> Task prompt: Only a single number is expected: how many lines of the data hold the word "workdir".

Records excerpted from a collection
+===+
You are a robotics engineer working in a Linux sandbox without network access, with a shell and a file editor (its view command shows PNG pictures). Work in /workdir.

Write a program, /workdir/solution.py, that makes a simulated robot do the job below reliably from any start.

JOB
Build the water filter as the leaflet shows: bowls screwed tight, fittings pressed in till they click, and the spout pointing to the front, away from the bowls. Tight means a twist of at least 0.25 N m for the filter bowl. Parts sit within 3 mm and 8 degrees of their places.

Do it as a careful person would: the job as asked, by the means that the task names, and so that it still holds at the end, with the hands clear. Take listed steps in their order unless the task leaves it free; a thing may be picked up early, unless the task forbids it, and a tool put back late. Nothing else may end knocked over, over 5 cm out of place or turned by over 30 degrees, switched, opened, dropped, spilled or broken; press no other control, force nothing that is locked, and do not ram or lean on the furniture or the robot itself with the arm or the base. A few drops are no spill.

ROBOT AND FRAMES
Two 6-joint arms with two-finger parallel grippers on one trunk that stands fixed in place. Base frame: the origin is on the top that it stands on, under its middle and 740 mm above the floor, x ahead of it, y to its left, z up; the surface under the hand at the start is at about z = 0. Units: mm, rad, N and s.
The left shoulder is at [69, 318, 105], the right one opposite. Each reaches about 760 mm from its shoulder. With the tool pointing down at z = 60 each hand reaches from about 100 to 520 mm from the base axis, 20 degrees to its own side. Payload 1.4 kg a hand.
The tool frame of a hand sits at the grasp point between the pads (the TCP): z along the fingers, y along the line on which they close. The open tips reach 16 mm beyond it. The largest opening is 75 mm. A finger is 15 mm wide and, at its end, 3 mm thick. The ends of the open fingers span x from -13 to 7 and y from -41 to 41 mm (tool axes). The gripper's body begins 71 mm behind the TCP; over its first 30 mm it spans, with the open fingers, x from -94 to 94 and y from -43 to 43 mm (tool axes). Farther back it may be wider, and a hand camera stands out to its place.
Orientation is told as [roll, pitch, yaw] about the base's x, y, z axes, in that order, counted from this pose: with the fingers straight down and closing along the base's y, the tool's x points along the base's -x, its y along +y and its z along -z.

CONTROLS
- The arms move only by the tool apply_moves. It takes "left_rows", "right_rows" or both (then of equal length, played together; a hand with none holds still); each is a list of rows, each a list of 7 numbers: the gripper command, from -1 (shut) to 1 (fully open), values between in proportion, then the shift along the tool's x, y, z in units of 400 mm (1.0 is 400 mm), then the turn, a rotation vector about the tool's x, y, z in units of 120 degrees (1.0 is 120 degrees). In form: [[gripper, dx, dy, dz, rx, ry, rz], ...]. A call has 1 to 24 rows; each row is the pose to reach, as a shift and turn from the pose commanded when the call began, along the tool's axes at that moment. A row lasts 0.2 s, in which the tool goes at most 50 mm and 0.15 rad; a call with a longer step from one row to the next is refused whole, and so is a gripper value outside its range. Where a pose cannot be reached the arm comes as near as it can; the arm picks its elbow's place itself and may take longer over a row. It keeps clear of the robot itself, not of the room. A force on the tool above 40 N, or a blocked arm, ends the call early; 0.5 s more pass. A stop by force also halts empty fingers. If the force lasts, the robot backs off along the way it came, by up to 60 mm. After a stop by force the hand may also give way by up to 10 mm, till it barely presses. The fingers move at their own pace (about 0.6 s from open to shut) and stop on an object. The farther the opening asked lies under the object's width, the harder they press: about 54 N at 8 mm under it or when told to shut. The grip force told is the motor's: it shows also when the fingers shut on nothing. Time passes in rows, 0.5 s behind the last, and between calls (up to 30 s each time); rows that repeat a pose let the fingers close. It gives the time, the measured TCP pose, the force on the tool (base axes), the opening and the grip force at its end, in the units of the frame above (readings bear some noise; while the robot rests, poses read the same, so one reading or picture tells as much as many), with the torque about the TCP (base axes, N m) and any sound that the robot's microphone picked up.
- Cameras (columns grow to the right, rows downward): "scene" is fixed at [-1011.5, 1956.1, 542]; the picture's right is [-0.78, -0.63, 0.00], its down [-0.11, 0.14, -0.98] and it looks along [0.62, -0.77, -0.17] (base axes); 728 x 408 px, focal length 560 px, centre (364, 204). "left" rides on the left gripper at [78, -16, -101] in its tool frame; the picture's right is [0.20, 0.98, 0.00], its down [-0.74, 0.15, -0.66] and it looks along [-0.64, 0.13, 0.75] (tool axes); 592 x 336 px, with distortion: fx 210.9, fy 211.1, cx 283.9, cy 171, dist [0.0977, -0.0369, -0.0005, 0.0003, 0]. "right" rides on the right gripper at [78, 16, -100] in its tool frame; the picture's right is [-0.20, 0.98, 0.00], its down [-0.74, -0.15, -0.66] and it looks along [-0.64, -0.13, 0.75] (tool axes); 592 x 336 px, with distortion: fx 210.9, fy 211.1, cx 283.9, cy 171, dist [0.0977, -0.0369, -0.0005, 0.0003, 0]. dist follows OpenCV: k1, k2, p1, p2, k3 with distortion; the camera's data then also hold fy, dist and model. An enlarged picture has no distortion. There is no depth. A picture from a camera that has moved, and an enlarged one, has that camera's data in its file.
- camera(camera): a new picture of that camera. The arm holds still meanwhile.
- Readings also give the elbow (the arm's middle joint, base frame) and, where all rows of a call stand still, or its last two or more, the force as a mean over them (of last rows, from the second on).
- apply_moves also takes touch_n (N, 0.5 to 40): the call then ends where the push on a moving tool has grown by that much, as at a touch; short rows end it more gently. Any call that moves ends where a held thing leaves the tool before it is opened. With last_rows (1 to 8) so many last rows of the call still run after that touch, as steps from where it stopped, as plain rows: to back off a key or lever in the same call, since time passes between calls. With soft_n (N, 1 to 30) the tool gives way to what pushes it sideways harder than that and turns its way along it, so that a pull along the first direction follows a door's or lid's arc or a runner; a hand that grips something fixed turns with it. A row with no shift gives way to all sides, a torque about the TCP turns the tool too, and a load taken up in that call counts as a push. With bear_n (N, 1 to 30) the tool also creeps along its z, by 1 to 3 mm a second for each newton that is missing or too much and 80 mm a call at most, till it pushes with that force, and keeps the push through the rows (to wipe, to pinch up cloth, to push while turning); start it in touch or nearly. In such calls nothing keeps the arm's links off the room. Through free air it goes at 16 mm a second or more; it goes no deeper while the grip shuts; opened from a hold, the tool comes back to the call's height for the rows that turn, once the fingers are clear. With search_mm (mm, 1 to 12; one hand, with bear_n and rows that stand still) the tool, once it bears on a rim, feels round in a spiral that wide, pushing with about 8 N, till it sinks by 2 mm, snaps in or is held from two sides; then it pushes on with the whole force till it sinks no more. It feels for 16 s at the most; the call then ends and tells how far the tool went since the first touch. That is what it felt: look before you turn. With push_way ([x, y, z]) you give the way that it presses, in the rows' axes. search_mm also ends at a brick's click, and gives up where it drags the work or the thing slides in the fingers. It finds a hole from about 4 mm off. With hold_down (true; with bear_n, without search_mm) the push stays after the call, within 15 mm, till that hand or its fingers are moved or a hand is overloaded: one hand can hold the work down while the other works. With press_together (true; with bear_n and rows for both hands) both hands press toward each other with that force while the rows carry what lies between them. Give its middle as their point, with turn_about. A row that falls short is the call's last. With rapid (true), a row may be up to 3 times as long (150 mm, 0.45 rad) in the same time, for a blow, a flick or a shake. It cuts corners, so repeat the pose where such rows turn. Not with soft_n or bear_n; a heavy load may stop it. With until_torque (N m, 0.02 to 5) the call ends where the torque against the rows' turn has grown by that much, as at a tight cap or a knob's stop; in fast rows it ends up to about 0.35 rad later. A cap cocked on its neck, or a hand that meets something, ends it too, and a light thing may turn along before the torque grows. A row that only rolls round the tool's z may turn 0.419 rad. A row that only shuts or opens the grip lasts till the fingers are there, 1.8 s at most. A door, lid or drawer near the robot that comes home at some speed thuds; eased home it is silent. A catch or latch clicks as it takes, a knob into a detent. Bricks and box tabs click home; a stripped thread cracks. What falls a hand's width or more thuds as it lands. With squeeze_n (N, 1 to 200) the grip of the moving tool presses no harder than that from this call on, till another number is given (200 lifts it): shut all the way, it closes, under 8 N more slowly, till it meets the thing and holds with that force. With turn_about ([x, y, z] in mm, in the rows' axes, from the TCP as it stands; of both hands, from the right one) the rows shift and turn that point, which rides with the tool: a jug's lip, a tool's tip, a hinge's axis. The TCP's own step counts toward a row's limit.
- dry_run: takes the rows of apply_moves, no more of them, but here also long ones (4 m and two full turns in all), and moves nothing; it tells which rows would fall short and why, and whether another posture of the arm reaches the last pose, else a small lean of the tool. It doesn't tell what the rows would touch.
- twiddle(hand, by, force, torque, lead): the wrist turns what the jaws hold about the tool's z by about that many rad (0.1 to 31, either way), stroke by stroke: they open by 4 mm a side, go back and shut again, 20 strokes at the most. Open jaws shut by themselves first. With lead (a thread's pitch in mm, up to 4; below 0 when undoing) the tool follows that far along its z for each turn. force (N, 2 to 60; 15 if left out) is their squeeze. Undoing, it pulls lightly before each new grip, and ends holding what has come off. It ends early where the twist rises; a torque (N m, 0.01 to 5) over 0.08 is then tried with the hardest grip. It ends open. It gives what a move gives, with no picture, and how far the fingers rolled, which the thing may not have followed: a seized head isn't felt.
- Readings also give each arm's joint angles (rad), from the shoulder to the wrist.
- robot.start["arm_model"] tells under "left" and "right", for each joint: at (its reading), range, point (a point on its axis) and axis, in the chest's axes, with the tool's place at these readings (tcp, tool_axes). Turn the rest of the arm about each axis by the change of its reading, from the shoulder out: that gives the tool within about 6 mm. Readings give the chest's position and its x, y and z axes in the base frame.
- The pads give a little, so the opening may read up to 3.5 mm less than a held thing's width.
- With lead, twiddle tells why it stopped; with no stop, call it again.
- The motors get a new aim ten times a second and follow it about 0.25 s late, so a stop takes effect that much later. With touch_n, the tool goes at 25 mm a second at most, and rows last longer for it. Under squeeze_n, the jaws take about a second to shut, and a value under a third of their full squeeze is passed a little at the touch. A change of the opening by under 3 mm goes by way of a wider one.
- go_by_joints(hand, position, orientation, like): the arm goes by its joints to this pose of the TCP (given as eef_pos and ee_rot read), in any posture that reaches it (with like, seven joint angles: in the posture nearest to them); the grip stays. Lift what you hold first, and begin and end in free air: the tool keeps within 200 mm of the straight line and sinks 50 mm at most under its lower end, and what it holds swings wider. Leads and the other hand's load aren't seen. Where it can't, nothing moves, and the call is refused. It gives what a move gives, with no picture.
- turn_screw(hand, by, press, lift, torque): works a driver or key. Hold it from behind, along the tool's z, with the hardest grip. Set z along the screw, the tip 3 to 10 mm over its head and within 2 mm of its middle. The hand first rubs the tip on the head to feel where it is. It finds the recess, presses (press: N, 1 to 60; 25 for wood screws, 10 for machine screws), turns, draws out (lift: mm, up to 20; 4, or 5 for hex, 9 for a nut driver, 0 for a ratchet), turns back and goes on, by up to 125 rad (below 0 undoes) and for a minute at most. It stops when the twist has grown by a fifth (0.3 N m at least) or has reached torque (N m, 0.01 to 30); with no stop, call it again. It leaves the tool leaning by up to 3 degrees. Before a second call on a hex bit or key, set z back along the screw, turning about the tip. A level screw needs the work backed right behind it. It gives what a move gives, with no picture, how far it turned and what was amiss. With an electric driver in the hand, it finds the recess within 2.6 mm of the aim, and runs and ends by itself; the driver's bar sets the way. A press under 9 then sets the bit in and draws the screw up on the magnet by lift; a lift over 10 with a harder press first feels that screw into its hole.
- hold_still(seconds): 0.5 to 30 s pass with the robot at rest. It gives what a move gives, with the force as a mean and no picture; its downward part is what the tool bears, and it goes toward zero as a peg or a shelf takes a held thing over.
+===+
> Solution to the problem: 2